By 2014, the station was moved from the VIC to Dickinson Center, New York – approximately 24 miles northwest of its original location. The belief that most of the owls migrate along the St. Lawrence River Valley, and avoid the rough terrain of the Adirondacks, spurred the move. It wasn’t long before that theory was confirmed. During the three years the station was at the VIC, 103 owls were captured and during the next two years, at the new location, an additional 147 owls were banded. We caught a record 81 owls during the 2015 season and are hoping to add to the record this fall.
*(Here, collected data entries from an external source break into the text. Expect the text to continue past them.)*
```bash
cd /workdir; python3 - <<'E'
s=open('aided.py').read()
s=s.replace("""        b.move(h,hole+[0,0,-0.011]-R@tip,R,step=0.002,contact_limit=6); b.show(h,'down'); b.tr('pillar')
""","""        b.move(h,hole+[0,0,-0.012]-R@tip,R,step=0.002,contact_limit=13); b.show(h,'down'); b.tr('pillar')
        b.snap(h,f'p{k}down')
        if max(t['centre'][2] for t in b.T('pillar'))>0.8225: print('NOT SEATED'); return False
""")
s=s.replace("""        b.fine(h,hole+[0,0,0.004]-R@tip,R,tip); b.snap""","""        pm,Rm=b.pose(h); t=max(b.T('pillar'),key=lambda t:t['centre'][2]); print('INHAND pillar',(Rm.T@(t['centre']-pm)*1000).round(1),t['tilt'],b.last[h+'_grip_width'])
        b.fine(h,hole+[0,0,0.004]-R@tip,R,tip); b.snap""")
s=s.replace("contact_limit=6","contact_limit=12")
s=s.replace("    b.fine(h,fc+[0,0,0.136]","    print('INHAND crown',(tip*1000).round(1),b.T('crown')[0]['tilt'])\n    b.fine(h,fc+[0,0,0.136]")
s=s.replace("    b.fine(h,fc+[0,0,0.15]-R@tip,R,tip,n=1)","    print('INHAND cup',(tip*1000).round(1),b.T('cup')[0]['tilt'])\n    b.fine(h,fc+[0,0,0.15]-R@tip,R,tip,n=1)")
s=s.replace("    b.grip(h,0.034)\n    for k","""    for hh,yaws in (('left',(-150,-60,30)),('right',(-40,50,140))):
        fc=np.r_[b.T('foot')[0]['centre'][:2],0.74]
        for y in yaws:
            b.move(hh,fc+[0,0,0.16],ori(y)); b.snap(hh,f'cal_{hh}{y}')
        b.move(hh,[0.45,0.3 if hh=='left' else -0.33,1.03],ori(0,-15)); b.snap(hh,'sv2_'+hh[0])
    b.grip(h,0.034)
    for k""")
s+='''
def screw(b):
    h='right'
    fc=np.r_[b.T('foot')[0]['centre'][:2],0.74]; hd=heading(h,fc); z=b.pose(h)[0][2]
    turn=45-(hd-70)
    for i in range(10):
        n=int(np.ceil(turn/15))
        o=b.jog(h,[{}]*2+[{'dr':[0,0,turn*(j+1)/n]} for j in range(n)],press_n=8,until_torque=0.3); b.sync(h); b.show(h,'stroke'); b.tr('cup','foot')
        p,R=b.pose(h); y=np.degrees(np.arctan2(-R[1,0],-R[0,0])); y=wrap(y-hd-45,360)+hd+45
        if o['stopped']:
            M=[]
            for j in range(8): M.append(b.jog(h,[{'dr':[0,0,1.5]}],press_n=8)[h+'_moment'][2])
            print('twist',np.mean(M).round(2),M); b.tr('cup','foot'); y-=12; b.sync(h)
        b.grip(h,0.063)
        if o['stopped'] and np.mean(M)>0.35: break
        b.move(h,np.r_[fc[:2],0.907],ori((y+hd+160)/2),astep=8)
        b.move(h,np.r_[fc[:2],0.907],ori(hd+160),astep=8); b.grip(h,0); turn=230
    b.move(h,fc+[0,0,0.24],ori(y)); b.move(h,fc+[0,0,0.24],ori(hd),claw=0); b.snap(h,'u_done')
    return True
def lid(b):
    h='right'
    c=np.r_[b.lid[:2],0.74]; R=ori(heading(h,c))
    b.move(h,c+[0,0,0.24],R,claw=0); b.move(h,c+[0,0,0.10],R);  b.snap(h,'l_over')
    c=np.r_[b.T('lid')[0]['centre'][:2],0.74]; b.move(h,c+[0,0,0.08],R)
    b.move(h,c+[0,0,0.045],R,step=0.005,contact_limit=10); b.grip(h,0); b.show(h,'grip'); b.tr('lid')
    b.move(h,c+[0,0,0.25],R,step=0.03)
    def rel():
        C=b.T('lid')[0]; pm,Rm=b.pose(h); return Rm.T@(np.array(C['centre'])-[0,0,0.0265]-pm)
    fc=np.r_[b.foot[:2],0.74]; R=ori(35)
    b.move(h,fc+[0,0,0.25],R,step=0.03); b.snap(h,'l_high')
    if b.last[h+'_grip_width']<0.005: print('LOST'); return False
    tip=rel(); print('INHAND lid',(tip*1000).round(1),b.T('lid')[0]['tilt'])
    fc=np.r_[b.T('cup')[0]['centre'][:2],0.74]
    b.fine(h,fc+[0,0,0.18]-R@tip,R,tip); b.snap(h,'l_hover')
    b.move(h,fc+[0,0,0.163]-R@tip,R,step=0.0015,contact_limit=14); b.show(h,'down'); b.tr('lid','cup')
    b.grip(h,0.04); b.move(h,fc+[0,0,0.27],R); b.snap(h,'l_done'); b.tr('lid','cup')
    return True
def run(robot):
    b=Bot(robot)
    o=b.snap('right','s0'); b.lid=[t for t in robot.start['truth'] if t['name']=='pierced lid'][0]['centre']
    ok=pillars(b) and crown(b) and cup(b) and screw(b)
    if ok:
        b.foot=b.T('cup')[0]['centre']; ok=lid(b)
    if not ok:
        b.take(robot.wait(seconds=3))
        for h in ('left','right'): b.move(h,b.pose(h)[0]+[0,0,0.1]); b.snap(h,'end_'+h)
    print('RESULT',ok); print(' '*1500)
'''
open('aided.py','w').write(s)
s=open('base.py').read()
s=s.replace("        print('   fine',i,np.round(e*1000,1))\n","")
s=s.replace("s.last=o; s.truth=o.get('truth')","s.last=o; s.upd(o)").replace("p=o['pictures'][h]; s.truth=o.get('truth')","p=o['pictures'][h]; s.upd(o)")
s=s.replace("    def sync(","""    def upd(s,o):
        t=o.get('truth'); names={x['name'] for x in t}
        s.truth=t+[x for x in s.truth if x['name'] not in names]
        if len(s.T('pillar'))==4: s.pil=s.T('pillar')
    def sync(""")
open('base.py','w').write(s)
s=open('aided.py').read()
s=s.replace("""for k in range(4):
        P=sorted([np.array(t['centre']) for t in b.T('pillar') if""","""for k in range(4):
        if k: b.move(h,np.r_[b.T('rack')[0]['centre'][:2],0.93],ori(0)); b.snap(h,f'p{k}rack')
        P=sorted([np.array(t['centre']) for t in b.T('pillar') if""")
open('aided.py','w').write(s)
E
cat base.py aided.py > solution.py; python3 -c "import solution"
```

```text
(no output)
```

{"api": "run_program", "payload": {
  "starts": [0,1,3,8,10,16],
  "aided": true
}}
The station is operated by Mark Manske, the owner of Adirondack Raptors, and adjunct professor on campus. He is always looking for volunteers for the next banding season. If you are interested in participating in the station next fall contact Mark through his college e-mail (mmanske@paulsmiths.edu).

Bio

Mark Manske established Adirondack Raptor Inc. in 2008 and is the sole owner of the company. He was a public school educator for 27 years, a wildlife rehabilitator from 1994 through 2002, a master falconer since 2003, a master raptor bander since 1988, and a licensed nuisance wildlife control agent from 2008 through 2012. He has also been adjunct professor at Paul Smith’s College since 2007. Mark has published stories in his column in the EMBARK, a periodical that is published every other month by the Adirondack Daily Enterprise in Saranac Lake. He has published several articles on birds of prey in scientific journals through the years. Mark trained under the tutelage of Drs. Frederick and Frances Hamerstrom (graduate students of Aldo Leopold and world renowned biologists) in the early 1980s at the University of Wisconsin at Stevens Point.